Corporate governance structure

Aichi Steel uses an Audit & Supervisory Board. This system concentrates authority and responsibility for business execution to the Board of Directors, as the ultimate body for management decision making, and assigns the role of audit and supervision of the Board of Directors to the Audit & Supervisory Board and Audit & Supervisory Board Members, which are independent of the Board of Directors and business execution. We believe this system achieves appropriate management decisions and execution of duties while providing sufficient organizational checks and balances.

We employ two independent outside directors and two outside Audit and Supervisory Board Members, with extensive experience and broad insights as managers, who supervise and audit the execution of duties of the directors, and we develop systems that function effectively to ensure objectivity and neutrality of management oversight.

Internally, we also develop and properly operate systems to ensure the appropriateness of our operations in line with the Internal Control System Basic Policy.

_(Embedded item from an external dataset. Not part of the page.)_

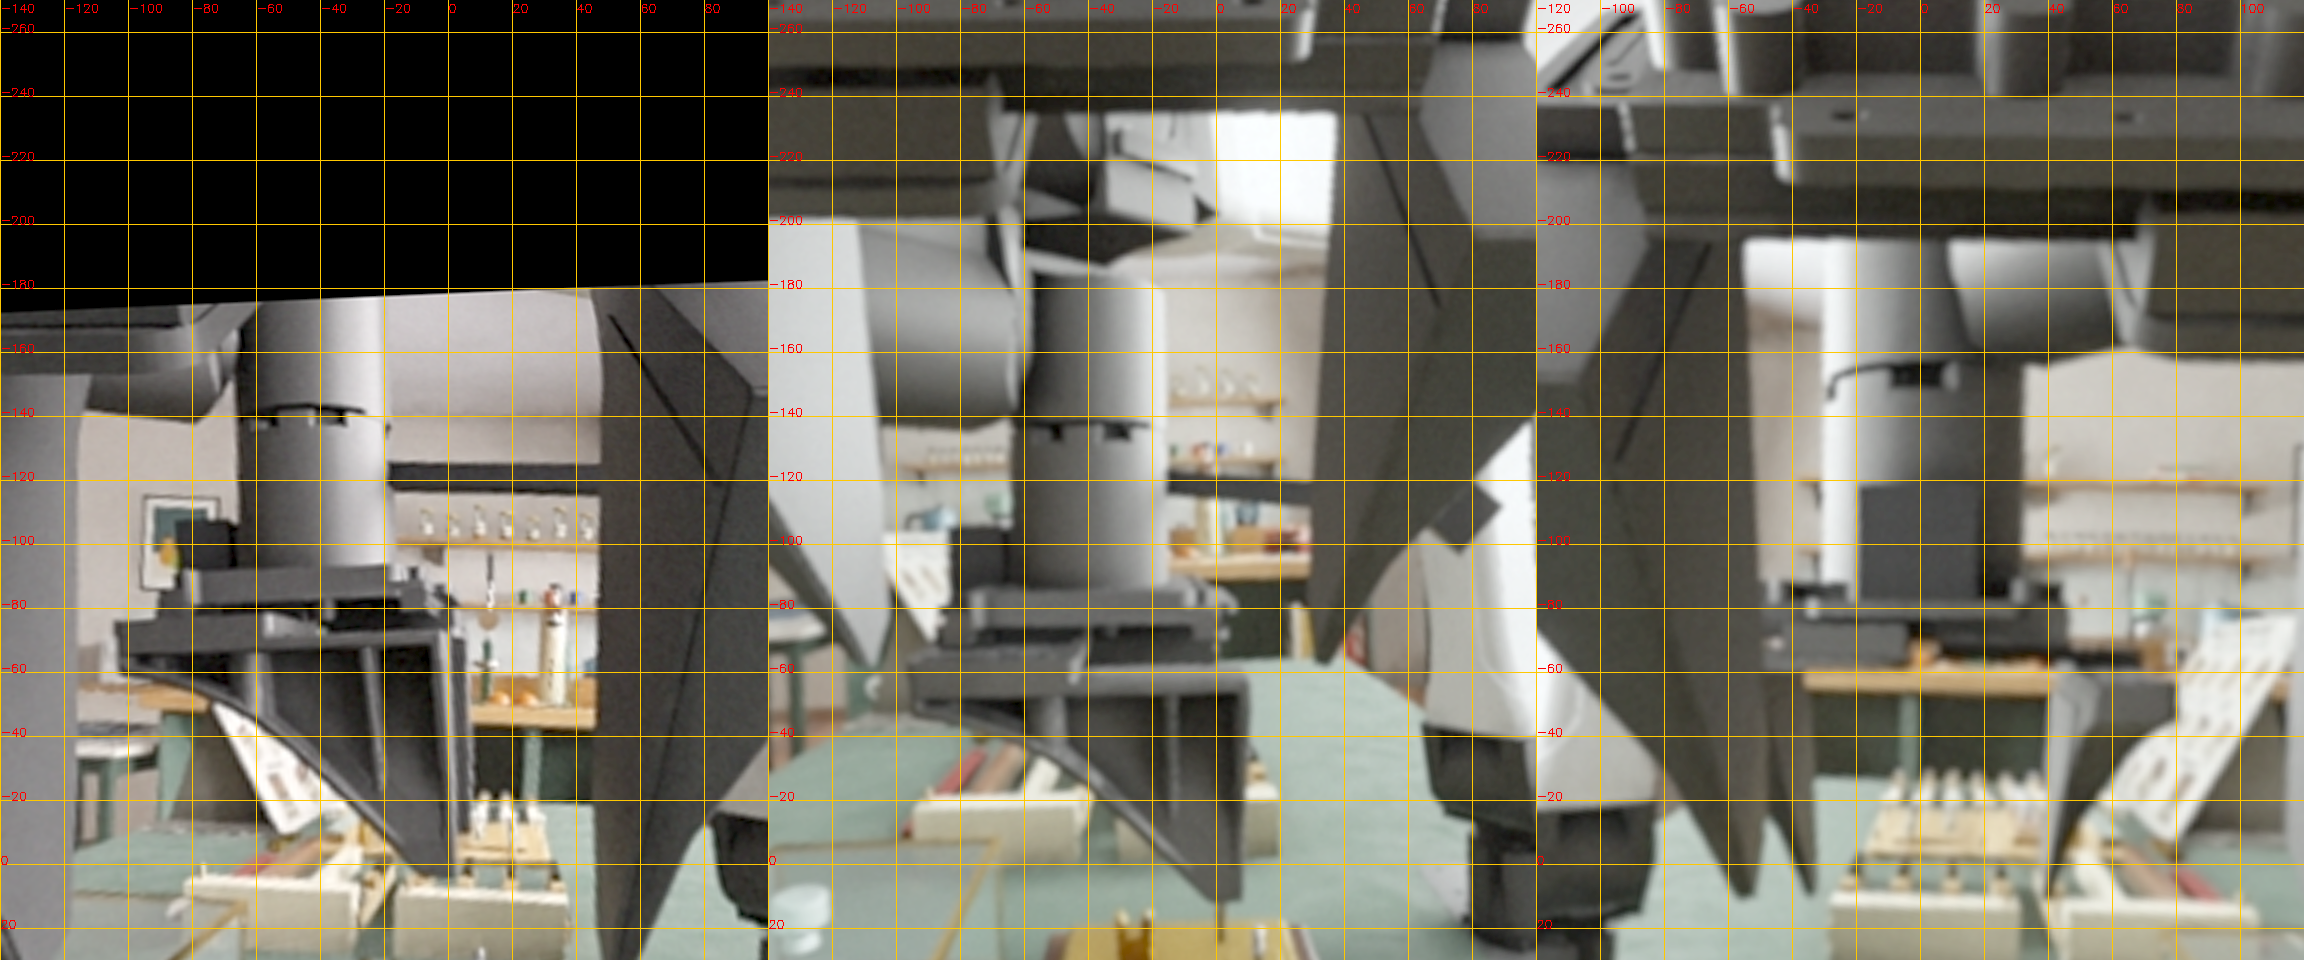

Corporate governance system diagram

Status of the Board of Directors and the Audit & Supervisory Board

The Board of Directors, comprising Directors appointed by shareholders, makes decisions regarding material matters affecting the Company through discussion and mutual supervision regarding such aspects as necessity, legality, and efficiency. Audit & Supervisory Board Members and the Audit & Supervisory Board examine these decisions for legal violations and other compliance matters. From fiscal 2018, discussions, including with outside Directors, have been held several times a year on special topics such as challenges and future business strategies.

2015 2016 2017 2018 2019
Directors and Audit
& Supervisory Board
Members
13 15 15 10 10
Outside Directors 1 2
(including 1 female)
2
(including 1 female)
2
(including 1 female)
2
(including 1 female)

Attendance rates in fiscal 2019

No. of
Meetings
Director
attendance rate
Auditor
attendance rate
Inside
directors
Outside
directors
Standing
members
Outside
members
Board of
Directors
13 98.1% 96.2% 100% 100%
Audit &
Supervisory Board
13 -
(Directors are not members of
the Audit & Supervisory Board)
100% 100%

Selection and removal of senior management, and nomination of Director and Audit & Supervisory Board Member candidates

In November 2018, we established a voluntary Executive Remuneration and Nomination Committee, with the majority of members being independent outside Directors and the chairman also being an independent outside Director. For the purpose of selection and removal of senior management, and nomination of Director and Audit & Supervisory Board Member candidates, the Committee regularly and as required evaluates and carefully considers experience and knowledge, performance and other factors, and then reports to the Board, which makes the necessary decisions

Outside Directors and outside Audit & Supervisory Board Members

When selecting outside executives, we refer to the Enforcement Rules for Securities Listing Regulations established by the stock exchange. After comprehensive evaluations of candidate knowledge, experience and abilities, we select persons who we judge capable of overseeing our business.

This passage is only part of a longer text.